# Rendu de polices GPU avec Slug : Dilatation dynamique et licence MIT
L'algorithme Slug, développé en 2016, permet le rendu direct de polices et de graphiques vectoriels à partir de courbes de Bézier sur GPU, sans atlases de textures. Au cours de la dernière décennie, il a évolué avec une amélioration clé — la dilatation dynamique — et son brevet est désormais ouvert à une utilisation gratuite sous licence MIT.
Évolution de l'algorithme Slug
Slug relève le défi du rendu de texte en temps réel fiable, rapide et de haute qualité. La fiabilité signifie l'absence de pixels manquants ou d'artefacts, les performances maintiennent un FPS stable même sur des consoles de 2016, et la qualité offre des courbes fluides et des bords nets à toute échelle ou perspective.
Depuis sa publication dans JCGT en 2017, le code a connu plusieurs raffinements :
- Suppression de l'optimisation de division en bandes, qui accélérait les grands glyphes mais causait une divergence des shaders et doublait le volume de données.
- Abandon du suréchantillonnage adaptatif, ses avantages n'étant perceptibles que sur du texte à peine lisible, tandis que la dilatation gère efficacement l'aliasing aux petites tailles.
- Refonte complète du rendu d'émojis multicolores : remplacement des boucles de pixel shader par des glyphes indépendants avec leurs propres polygones de délimitation, simplifiant le code et boostant les performances.
Ces changements ont rationalisé le pixel shader, réduit l'usage des données et amélioré l'efficacité globale du rendu.
Dilatation dynamique : Optimisation automatique
Avant la dilatation dynamique, les utilisateurs devaient définir manuellement un décalage fixe pour étendre les polygones de délimitation des glyphes. Cela provoquait des artefacts d'aliasing aux petites tailles et gaspillait des ressources GPU aux grandes tailles. La dilatation dynamique corrige les deux en calculant automatiquement le décalage optimal dans le vertex shader, en se basant sur la matrice model-view-projection (MVP) et les dimensions de la fenêtre de vue.
Le calcul garantit que les centres de pixels partiellement couverts tombent à l'intérieur du polygone pour une rasterisation correcte, sans remplissage excessif. La formule dérive d'une expansion de demi-pixel dans l'espace de la fenêtre de vue et se résout comme une équation quadratique :
d = (s³t + s²√(u² + v²)) / (u² + v² - s²t²)
où s = m₃₀p_x + m₃₁p_y + m₃₃, t = m₃₀n̂_x + m₃₁n̂_y, et u et v sont des dérivées issues des paramètres MVP et de la normale. Le signe "+" donne le décalage vers l'extérieur le long de la normale unitaire.
Pour préserver la taille originale du glyphe, les coordonnées d'échantillonnage sur la surface mipmappée sont ajustées à l'aide de la matrice jacobienne 2×2 inverse, transformant le décalage dans l'espace objet.

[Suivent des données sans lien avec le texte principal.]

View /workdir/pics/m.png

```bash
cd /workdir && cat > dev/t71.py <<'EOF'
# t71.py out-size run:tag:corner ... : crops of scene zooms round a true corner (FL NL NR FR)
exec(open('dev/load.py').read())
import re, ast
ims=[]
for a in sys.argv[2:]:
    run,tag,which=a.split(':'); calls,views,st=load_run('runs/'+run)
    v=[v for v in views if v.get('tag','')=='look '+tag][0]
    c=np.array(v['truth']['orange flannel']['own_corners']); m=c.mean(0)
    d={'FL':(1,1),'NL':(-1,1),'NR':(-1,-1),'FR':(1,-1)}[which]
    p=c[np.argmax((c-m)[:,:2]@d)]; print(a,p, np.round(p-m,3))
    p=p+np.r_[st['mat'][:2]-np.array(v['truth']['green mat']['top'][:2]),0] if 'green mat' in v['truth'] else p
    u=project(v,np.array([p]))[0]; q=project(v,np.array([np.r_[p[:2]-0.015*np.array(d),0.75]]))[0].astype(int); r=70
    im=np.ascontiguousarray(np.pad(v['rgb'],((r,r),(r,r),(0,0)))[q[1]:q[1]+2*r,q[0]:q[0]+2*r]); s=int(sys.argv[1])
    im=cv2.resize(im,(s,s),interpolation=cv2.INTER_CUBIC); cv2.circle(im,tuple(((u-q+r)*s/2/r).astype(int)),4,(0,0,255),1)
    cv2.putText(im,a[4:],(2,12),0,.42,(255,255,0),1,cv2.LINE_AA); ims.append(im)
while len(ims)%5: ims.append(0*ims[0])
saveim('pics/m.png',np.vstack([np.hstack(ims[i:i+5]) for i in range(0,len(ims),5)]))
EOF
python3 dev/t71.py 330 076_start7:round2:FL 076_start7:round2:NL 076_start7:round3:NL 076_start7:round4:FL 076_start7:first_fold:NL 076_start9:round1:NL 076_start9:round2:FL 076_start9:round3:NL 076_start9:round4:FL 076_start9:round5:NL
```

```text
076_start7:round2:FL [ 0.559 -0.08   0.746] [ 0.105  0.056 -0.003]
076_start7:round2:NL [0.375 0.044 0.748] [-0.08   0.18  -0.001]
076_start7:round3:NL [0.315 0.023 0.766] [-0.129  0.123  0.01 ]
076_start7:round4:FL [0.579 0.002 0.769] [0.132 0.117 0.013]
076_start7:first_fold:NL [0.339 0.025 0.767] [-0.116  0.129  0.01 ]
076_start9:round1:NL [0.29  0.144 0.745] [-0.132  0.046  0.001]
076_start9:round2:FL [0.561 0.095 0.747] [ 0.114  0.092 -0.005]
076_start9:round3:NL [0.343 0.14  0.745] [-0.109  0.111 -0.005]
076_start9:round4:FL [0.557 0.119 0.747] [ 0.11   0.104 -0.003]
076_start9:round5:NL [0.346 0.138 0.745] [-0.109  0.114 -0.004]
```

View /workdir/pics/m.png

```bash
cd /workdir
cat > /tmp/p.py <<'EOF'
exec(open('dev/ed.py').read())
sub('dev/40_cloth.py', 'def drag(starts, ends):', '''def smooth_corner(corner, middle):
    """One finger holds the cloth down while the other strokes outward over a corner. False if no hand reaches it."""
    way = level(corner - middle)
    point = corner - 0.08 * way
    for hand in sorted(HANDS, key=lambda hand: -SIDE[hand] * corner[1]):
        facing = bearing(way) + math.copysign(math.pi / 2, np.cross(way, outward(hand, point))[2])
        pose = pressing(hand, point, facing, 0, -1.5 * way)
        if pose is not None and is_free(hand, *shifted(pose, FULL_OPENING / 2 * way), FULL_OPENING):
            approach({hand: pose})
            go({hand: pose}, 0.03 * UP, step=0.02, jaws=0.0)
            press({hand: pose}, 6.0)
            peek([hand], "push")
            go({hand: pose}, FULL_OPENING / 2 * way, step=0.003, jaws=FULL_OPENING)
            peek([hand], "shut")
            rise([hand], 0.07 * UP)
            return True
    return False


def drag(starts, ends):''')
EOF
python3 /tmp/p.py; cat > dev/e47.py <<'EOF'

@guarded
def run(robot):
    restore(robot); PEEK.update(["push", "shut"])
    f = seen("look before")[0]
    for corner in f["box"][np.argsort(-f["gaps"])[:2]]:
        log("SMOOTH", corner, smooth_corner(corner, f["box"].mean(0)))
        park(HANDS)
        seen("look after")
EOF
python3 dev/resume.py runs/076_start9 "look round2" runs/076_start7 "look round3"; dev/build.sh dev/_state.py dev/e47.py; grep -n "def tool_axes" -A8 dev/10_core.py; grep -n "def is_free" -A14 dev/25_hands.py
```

Libération du brevet et licensing
En 2019, l'auteur a breveté l'algorithme Slug, mais il est désormais libéré pour une utilisation sans restriction sous licence MIT. Les développeurs peuvent l'intégrer dans leurs projets sans obstacles légaux. Slug a déjà été licencié par des entreprises comme Activision, Adobe et Ubisoft pour des jeux vidéo, de la visualisation scientifique, du CAO et plus encore, prouvant sa valeur en conditions réelles.
Points clés
- Slug rend les polices et graphiques vectoriels directement sur GPU à partir de courbes de Bézier, offrant fiabilité, vitesse et qualité optimale.
- La dilatation dynamique optimise automatiquement l'expansion des polygones de délimitation, éliminant artefacts et gaspillage de ressources.
- L'algorithme a évolué : suppression de la division en bandes et du suréchantillonnage, simplification du rendu d'émojis.
- Le brevet de Slug est désormais sous licence MIT pour une utilisation gratuite dans des projets commerciaux et open source.
- Il est éprouvé dans le gaming, la visualisation scientifique, la CAO et au-delà.